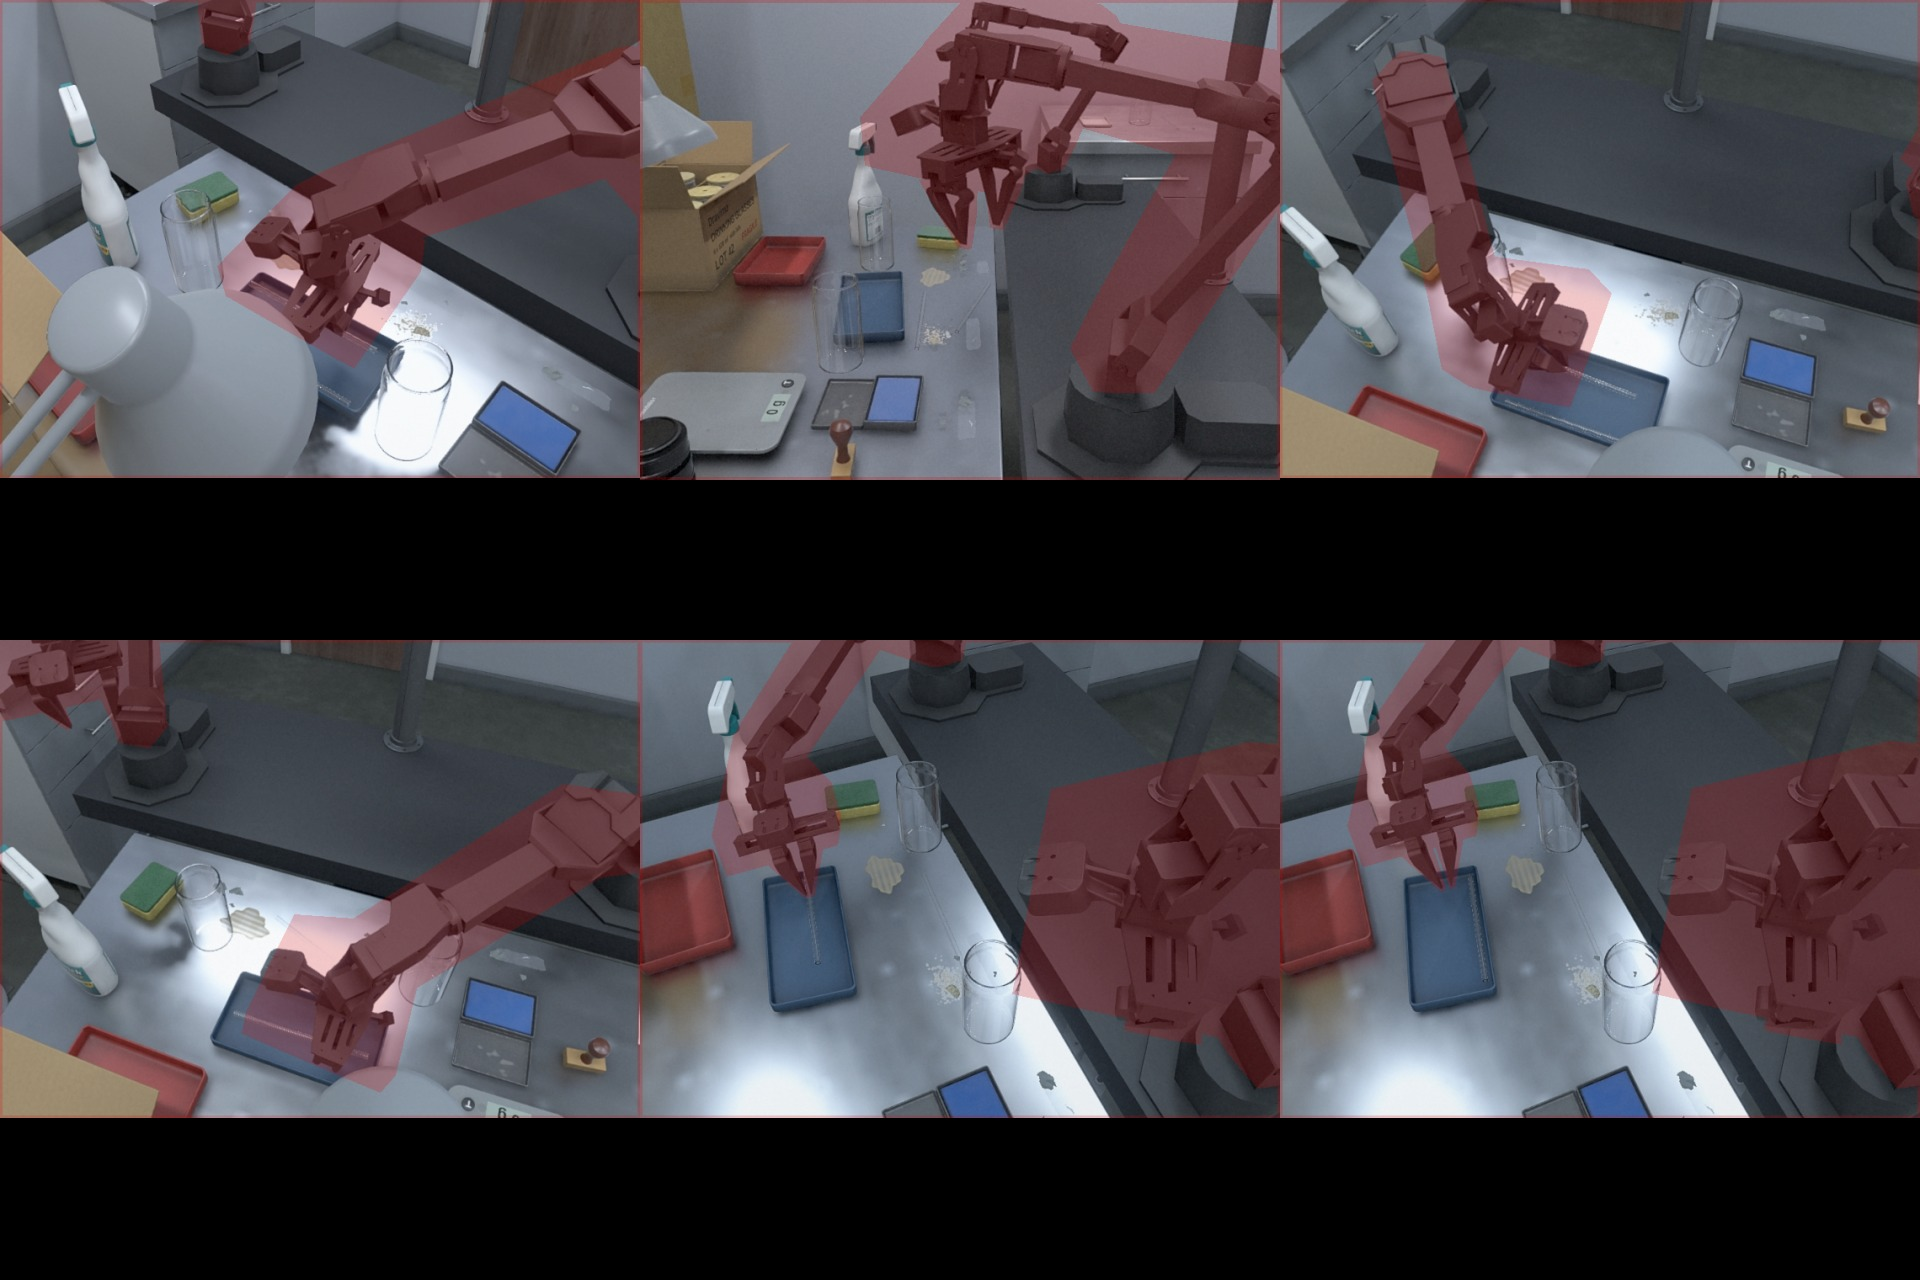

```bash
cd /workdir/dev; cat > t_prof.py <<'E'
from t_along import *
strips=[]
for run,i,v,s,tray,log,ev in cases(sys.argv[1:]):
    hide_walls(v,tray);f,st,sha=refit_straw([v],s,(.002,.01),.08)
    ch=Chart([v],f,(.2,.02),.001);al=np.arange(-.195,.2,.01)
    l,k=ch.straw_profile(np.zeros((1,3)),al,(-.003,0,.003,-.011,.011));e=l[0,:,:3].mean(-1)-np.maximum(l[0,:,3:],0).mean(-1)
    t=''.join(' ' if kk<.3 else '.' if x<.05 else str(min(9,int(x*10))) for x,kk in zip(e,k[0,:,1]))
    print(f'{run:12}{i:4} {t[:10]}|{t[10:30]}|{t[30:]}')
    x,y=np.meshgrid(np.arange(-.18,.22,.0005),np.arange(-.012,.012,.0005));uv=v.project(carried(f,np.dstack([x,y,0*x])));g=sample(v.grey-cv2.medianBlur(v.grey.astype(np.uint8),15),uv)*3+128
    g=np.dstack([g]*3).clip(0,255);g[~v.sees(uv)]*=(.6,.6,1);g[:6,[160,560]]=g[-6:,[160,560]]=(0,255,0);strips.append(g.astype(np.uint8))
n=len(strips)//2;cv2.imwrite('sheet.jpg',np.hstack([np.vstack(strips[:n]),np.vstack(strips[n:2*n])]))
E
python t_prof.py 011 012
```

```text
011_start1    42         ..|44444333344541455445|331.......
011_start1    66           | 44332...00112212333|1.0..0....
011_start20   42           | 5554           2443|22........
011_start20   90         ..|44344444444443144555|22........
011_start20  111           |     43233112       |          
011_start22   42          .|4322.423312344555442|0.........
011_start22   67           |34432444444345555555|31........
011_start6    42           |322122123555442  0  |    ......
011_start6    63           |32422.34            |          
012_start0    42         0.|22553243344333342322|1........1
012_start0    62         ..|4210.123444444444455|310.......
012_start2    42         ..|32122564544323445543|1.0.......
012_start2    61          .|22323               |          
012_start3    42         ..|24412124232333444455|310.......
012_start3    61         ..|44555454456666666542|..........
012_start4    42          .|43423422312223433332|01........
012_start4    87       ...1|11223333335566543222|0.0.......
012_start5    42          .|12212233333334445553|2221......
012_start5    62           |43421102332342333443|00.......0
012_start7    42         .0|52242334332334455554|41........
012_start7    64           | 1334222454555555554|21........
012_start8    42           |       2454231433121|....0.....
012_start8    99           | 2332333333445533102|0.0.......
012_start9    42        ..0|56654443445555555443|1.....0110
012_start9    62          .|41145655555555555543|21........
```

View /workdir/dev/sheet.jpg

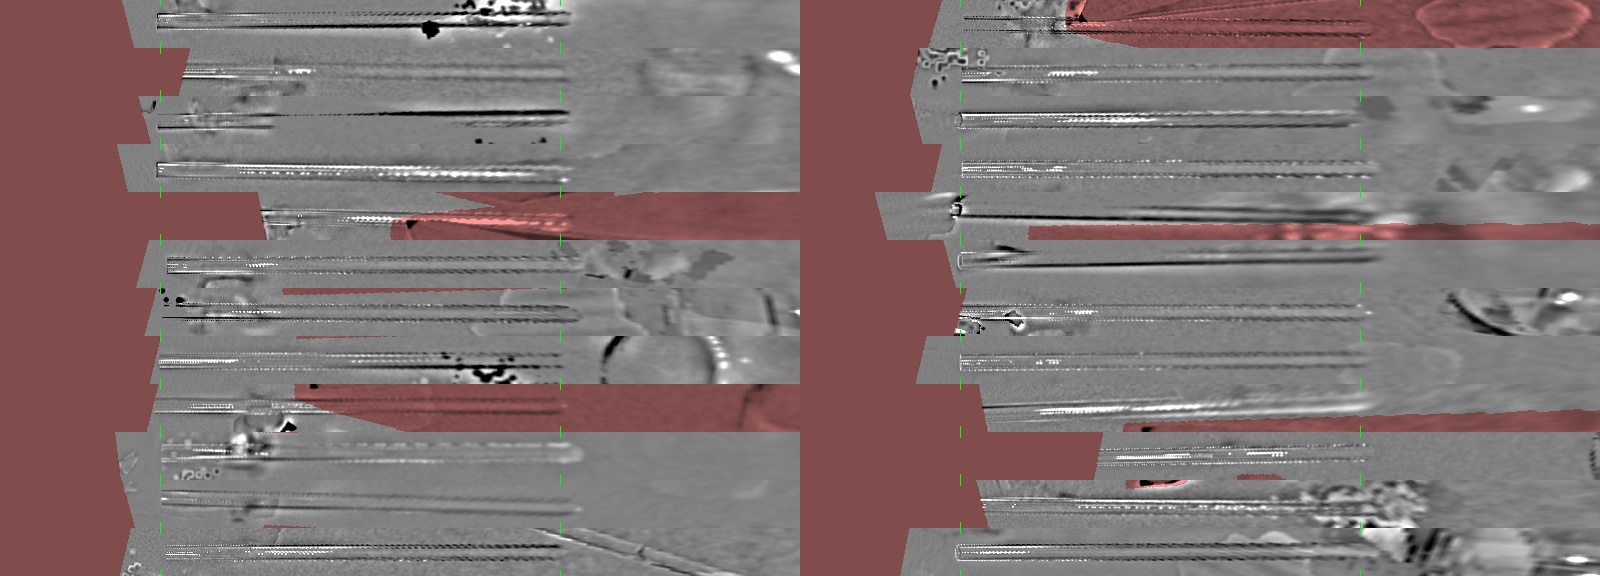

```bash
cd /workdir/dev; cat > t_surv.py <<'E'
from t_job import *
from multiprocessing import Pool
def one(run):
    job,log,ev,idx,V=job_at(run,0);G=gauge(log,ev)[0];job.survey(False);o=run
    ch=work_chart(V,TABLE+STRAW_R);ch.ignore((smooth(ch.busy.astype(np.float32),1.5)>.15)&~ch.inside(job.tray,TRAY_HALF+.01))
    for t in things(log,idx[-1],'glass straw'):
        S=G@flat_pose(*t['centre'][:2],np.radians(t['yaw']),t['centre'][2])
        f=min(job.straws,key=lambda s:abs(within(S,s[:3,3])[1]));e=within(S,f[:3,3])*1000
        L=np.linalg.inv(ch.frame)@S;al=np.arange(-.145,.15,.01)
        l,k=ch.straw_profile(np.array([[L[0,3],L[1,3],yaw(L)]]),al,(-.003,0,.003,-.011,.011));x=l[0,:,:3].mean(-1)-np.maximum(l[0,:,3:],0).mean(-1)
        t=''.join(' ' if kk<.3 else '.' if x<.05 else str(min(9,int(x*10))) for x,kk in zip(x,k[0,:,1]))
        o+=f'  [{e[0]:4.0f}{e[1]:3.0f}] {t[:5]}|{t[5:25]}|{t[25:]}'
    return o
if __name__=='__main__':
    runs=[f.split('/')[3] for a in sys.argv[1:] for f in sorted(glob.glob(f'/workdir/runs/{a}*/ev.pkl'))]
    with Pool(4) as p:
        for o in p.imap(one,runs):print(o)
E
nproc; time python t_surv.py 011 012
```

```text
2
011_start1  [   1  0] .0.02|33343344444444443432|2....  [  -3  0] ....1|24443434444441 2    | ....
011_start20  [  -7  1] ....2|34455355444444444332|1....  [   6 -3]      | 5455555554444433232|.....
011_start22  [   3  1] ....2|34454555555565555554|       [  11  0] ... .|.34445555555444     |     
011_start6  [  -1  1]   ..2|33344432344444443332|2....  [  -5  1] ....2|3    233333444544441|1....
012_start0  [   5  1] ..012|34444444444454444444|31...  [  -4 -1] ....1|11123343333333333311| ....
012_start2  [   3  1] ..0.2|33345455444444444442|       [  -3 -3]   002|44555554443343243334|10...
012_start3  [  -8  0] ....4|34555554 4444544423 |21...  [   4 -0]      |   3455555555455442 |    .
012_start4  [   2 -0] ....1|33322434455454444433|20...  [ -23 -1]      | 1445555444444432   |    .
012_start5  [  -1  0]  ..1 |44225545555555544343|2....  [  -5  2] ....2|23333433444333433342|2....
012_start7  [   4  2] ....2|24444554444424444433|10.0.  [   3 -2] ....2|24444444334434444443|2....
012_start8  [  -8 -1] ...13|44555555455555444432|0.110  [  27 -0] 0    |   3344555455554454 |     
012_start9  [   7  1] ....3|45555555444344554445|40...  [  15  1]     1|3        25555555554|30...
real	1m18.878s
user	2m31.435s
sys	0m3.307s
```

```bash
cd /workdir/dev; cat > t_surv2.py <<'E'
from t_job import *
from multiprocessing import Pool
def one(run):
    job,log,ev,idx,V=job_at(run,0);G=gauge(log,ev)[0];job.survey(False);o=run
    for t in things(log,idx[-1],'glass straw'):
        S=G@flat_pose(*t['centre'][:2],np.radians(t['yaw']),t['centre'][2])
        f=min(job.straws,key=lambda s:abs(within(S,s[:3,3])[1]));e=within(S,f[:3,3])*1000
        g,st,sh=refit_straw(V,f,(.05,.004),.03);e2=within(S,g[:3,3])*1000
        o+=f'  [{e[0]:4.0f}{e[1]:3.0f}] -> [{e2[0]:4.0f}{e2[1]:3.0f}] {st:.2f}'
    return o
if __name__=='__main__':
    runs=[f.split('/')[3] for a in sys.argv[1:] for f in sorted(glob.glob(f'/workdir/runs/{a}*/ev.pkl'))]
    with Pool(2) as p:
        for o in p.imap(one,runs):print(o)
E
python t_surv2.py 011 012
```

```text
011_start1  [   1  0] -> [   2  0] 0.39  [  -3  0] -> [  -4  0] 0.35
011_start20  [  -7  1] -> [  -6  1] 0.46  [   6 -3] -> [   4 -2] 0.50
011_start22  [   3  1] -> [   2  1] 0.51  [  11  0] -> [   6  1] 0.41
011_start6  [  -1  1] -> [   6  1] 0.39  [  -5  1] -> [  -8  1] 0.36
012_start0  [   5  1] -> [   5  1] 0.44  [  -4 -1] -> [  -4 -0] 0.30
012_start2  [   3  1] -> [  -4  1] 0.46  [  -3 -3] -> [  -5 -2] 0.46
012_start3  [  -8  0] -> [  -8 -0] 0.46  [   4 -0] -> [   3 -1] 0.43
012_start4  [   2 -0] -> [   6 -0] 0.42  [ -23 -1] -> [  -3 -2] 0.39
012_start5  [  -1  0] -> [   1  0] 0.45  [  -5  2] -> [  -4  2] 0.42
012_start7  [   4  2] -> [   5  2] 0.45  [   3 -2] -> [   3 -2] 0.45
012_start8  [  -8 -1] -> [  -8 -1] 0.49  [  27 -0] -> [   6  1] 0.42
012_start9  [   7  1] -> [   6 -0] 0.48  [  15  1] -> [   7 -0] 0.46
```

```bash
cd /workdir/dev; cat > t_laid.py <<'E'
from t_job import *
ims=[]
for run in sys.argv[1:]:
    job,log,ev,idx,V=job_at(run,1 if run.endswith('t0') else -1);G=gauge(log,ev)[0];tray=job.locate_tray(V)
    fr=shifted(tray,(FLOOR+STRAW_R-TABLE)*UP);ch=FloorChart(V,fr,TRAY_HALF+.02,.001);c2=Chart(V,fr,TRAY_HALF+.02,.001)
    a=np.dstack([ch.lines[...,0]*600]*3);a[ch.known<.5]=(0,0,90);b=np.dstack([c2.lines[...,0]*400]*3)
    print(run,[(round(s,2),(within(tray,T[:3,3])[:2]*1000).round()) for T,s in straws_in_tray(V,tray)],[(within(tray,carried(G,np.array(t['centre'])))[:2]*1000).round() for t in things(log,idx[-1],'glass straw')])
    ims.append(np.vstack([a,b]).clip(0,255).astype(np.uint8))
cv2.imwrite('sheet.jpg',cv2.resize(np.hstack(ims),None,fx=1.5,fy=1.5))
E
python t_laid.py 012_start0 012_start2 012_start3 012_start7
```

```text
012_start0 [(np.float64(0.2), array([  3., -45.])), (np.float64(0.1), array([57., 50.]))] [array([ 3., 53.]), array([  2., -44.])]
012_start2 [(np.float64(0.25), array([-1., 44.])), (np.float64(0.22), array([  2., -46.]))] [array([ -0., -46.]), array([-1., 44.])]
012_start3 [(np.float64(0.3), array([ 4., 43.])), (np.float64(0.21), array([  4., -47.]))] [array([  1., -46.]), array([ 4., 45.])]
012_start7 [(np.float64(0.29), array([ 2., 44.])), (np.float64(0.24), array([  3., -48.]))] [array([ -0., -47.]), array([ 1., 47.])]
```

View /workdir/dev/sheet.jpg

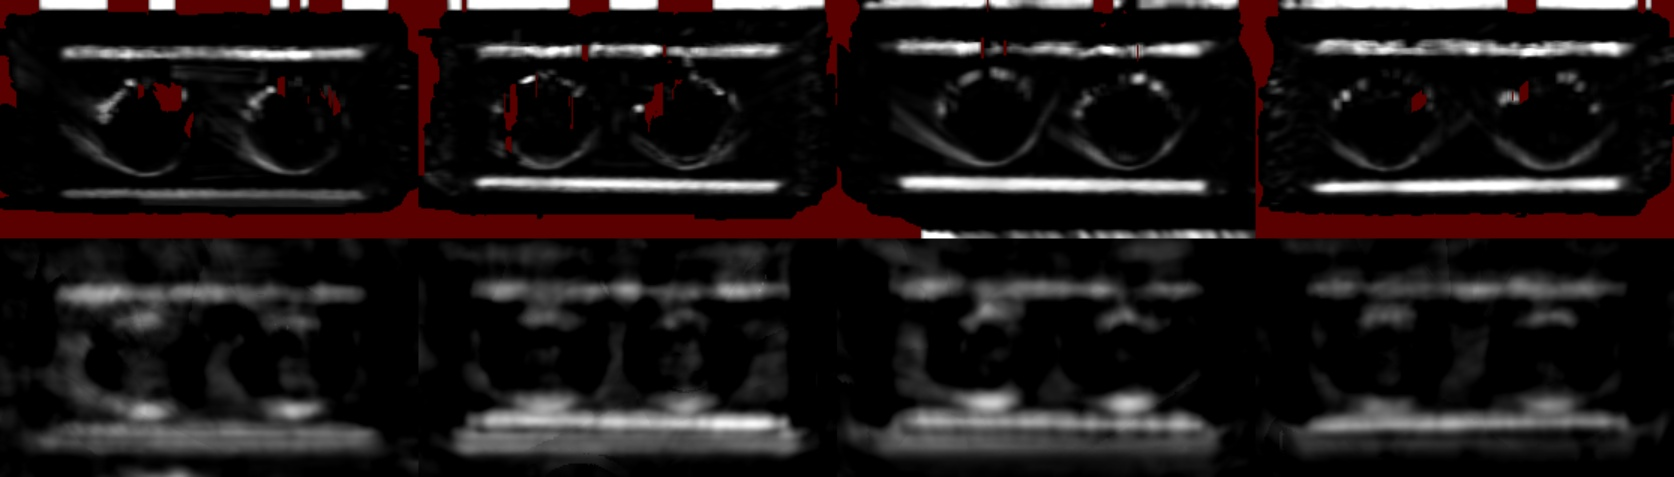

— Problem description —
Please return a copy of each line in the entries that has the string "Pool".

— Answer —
from multiprocessing import Pool
    with Pool(4) as p:
from multiprocessing import Pool
    with Pool(2) as p:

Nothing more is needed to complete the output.